There’s an old Gospel song I grew up singing in church and I’ve been “going back”, singing it a lot lately:

“Somebody prayed for me, had me on their mind
Took the time to pray for me

I’m so glad they prayed, I’m so glad they prayed
I’m so glad they prayed for me.”

Reading words on a screen don’t do it justice, you have to hear the piano rocking, the tambourines shaking, the hands clapping and the feet stomping. You have to hear Dorothy Norwood sing it with the Georgia Mass Choir (click ->here<-) to really feel it.

Last week we were in crisis mode with dear Rhema. The intensity of her destructive behaviors left me crushed and shaken for days. I don’t recall ever being so afraid for my girl and what she might do. We went from hoping for a good day to just trying to get through the next hour. We even gave voice to our deepest, unspoken fears – What if this doesn’t stop? What if she gets worse? What if it gets so bad she can’t stay at home? No, no, no.

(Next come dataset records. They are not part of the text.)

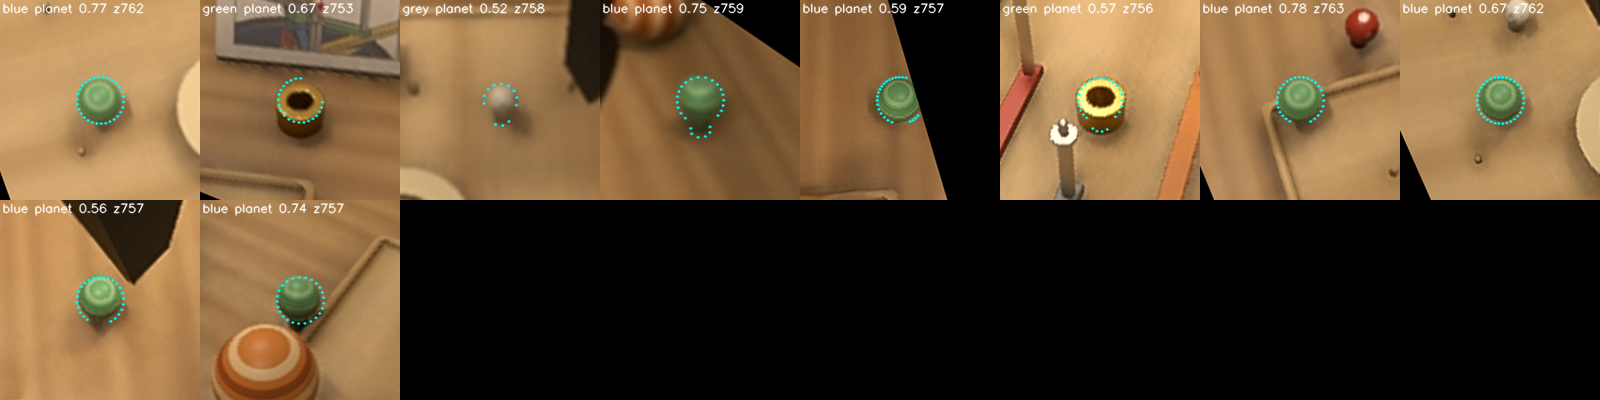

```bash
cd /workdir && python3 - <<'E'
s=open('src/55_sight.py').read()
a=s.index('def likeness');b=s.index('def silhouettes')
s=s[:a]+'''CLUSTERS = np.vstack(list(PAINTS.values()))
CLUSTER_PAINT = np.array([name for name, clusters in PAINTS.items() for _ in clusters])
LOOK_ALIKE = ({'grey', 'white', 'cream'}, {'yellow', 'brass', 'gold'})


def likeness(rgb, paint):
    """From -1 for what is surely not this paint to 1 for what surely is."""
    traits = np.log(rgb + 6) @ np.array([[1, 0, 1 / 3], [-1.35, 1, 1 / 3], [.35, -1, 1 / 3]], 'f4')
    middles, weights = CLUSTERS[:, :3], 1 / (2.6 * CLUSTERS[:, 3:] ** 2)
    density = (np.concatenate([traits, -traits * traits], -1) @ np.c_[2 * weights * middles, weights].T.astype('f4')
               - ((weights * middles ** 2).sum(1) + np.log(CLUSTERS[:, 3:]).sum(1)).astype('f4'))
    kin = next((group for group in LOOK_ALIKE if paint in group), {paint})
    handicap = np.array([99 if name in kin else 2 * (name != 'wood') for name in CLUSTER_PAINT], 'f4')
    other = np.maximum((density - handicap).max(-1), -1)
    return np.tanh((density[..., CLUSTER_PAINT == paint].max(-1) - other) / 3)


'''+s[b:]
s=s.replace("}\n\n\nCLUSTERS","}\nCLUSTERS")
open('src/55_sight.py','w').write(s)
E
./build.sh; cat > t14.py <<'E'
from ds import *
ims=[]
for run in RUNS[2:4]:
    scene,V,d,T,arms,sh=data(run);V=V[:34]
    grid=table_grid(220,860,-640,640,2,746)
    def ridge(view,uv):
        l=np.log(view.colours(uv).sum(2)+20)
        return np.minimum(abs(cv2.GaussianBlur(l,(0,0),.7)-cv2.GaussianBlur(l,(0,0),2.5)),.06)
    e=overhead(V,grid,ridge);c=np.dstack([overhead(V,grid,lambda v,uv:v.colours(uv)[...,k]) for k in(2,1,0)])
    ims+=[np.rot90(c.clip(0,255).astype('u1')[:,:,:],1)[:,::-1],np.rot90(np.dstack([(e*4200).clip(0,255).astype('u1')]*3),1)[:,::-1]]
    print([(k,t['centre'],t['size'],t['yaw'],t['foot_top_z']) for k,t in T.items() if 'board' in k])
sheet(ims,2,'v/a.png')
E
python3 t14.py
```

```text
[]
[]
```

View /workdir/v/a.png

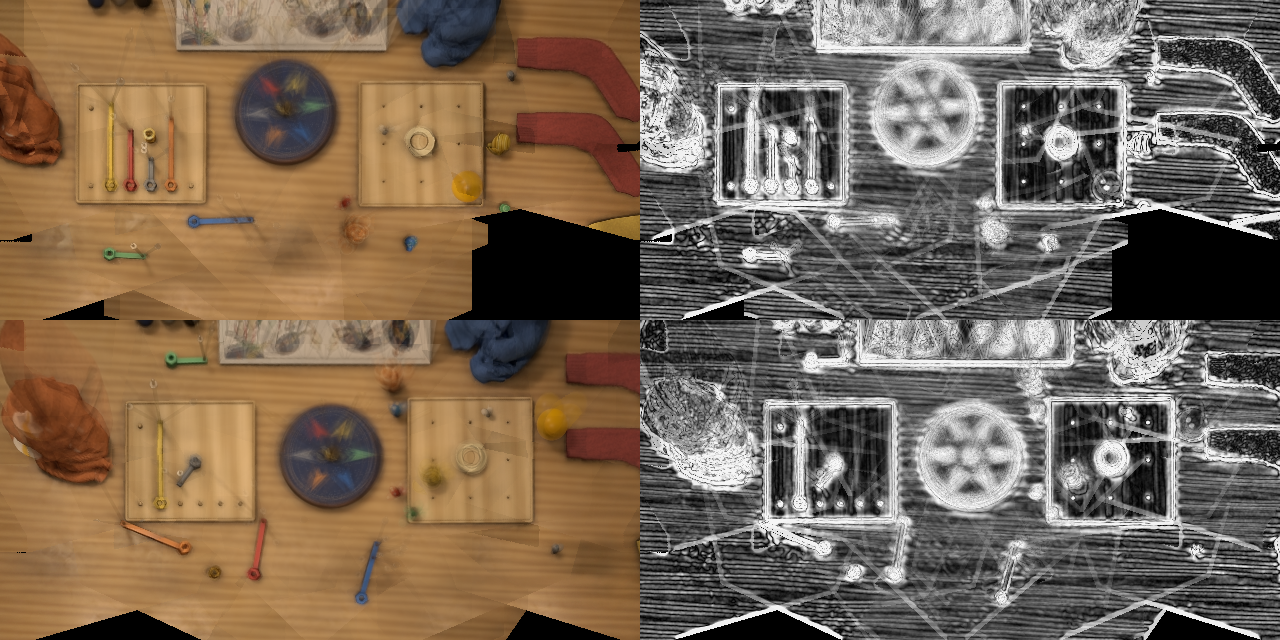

She had dental “surgery” last week and we were in the recovery room waiting for her to wake up from anesthesia. A nurse wanting to make conversation said, “We had a teenaged girl with autism in here last week. She was nonverbal. So you know. Her method of expressing herself was kicking, screaming, biting… it wasn’t easy.”

Her words stung and lit my fears on fire. “My daughter is nonverbal, too.” She communicates in many ways. And I am praying with all my heart that peace will rule inside her and that we’ll be able to understand all she’s trying to tell us.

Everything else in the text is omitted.